女性の適量は男性の半分くらい(shutterstock.com)
かつて女性が酒を飲むのは「はしたない」ことだと見なされていた。しかし、女性の社会進出が進んだ今、男性と同じように「仕事のあとで一杯」は珍しいことではない。
昨年12月に厚生労働省が発表した「国民健康・栄養調査」(2014年度)で飲酒習慣のある女性が増えていることが、それを裏付ける。

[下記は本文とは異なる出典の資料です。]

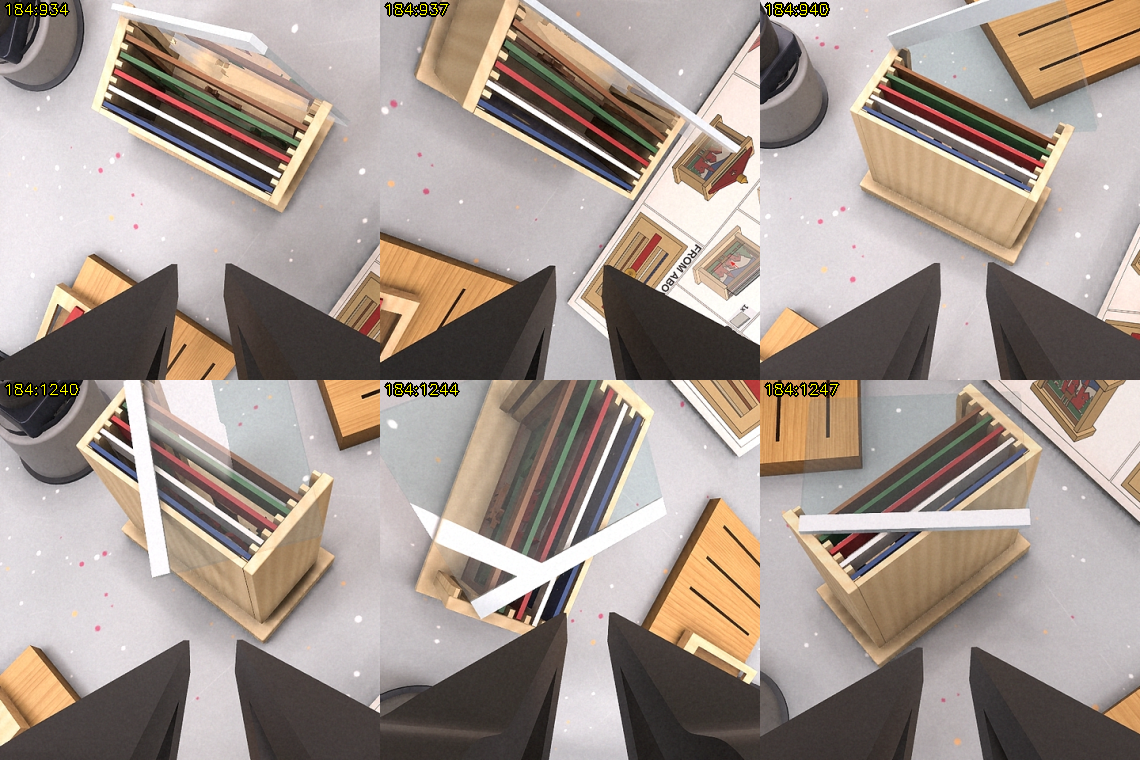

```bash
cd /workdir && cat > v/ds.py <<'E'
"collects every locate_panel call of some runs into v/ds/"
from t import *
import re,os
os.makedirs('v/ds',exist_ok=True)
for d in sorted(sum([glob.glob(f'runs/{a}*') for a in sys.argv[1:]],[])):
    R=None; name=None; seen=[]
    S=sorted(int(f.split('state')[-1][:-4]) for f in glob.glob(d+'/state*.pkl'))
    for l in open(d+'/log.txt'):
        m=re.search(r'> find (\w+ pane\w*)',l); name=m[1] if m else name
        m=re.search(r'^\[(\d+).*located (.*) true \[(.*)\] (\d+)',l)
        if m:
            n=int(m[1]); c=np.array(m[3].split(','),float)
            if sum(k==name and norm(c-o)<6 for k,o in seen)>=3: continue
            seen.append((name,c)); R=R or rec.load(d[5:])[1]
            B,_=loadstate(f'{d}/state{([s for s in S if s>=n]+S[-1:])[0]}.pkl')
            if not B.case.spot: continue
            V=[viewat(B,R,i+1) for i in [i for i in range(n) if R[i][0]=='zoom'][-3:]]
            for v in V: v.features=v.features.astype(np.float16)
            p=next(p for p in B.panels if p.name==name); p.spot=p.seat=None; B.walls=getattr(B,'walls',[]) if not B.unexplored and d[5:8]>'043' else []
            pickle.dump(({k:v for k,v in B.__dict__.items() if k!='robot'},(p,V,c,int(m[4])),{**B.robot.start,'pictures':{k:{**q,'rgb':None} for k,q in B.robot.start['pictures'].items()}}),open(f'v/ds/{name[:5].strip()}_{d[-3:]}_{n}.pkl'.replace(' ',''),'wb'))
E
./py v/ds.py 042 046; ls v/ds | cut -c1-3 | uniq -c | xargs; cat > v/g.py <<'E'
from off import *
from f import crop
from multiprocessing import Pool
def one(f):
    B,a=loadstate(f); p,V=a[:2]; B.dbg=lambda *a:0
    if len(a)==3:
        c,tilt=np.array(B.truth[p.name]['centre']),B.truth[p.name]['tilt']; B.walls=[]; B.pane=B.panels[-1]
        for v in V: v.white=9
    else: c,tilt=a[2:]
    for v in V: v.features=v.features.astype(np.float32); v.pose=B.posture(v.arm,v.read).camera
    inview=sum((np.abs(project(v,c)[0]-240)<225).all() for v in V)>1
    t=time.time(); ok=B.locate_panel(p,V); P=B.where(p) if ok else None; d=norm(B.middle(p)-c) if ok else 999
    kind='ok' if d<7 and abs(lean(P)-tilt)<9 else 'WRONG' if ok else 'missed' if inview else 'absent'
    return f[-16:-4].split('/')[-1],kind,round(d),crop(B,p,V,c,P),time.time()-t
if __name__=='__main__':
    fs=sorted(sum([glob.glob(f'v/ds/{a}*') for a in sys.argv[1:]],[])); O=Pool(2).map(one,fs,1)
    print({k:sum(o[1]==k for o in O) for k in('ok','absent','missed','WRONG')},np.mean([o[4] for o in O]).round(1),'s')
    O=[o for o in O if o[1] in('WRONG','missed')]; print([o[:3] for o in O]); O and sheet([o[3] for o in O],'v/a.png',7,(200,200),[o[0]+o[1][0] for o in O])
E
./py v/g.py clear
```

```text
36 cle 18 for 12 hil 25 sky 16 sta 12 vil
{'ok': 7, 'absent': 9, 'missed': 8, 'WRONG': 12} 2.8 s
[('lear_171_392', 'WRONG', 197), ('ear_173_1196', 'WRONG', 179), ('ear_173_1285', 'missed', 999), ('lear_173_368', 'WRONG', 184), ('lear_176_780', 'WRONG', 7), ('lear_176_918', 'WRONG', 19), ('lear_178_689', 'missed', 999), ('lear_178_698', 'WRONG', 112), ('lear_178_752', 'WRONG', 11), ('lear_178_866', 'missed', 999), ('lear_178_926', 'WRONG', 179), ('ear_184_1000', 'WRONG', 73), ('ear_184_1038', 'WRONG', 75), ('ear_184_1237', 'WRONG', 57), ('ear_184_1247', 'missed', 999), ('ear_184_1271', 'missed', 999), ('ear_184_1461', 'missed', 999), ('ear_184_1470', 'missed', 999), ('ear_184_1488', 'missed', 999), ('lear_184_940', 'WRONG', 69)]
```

調査によると、飲酒習慣のある男性は10年前に比べて36.8%から32.8%に減少したが、女性は7.2%から8.7%に増加。年齢調整値であるが、男性の増減は見られないが、女性は20〜60代の各年代で増えた。
日本家族計画協会が運営する健康情報サイト「ウーマンズヘルス」では、日常の予防にアルコール依存を取り上げ、「女性はアルコールの影響を受けやすい。自分は酒に強いと思い込んで飲んでいる人も、あまり飲めないのに付き合いで飲んでいる人もどちらも危険」と警鐘を鳴らしている。
30歳を過ぎて酒が強くなったのは、女性ホルモン減少の証拠?
これまでアルコールに関する性差研究がなされてきたが、その一つに女性の体は男性に比べて肝臓でのアルコール分解が遅いことがある。しかも男性に比べ脂肪が多いため、アルコールの血中濃度が上がりやすい。
男性の半分の飲酒量で肝機能障害をきたし、男性に比べて短期間で脂肪肝になる。肝硬変の発症時期は男性に比べ平均11歳若いことがわかっている。女性の肝臓は男性よりも小さく、肝機能障害のリスクが高いということも覚えておきたい。
なぜ女性はアルコールに弱いのかというと、女性は「女性ホルモンに支配されている」からだ。「ウーマンズヘルス」はこう解説する。「女性ホルモンにはアルコールの分解機能を低下させる働きがある」。
たとえば、月経前など女性ホルモンの分泌が活発になる時期には、いつもよりアルコールに弱い状態になる。そんなときに大酒を飲むと、悪酔いすることがある。
また、若いころは飲めなかったのに30代から飲めるようになったり、アルコールに強くなったりする女性がいる。これは加齢により女性ホルモンが減少したことによりアルコールの分解能力がアップするためという。
同サイトでは、飲めるようになったからと酒量を増やすのはたいへん危険と警鐘を鳴らす。しかも、「女性ホルモンの減少で骨の老化が起こりやすくなり、さらにアルコールが骨の老化を促進する」。つまり骨密度にも影響するわけだ。
過度なアルコールと骨の関係は整形外科医も指摘している。飲み過ぎると胃腸でカルシウムが吸収されにくくなり、しかもアルコールの利尿作用でカルシウムは尿と一緒に排出されてしまう。
その結果、骨量に影響し、骨の老化、ひいては骨粗鬆症の引き金になりかねないというのだ。
過度なアルコールと骨の関係は、整形外科でも指摘している。過剰のアルコールを摂取すると胃腸でカルシウムが吸収されにくくなり、しかもアルコールの利尿作用で尿と一緒にカルシウムが排出されてしまう。その結果、骨量に影響し、骨の老化やひいては骨粗鬆症の引き金になりかねない。
「ウーマンズヘルス」は妊娠中のアルコールはもっと危険と喚起を促す。アルコールが肝臓で分解される時、二日酔いなどを引き起こすアセトアルデヒトという有害物質に変化する。
妊娠中はアセトアルデヒドが母体から胎児に伝わり、脳や内臓にさまざまな影響を及ぼす「胎児性アルコール症候群」を引き起こす可能性があると啓発している。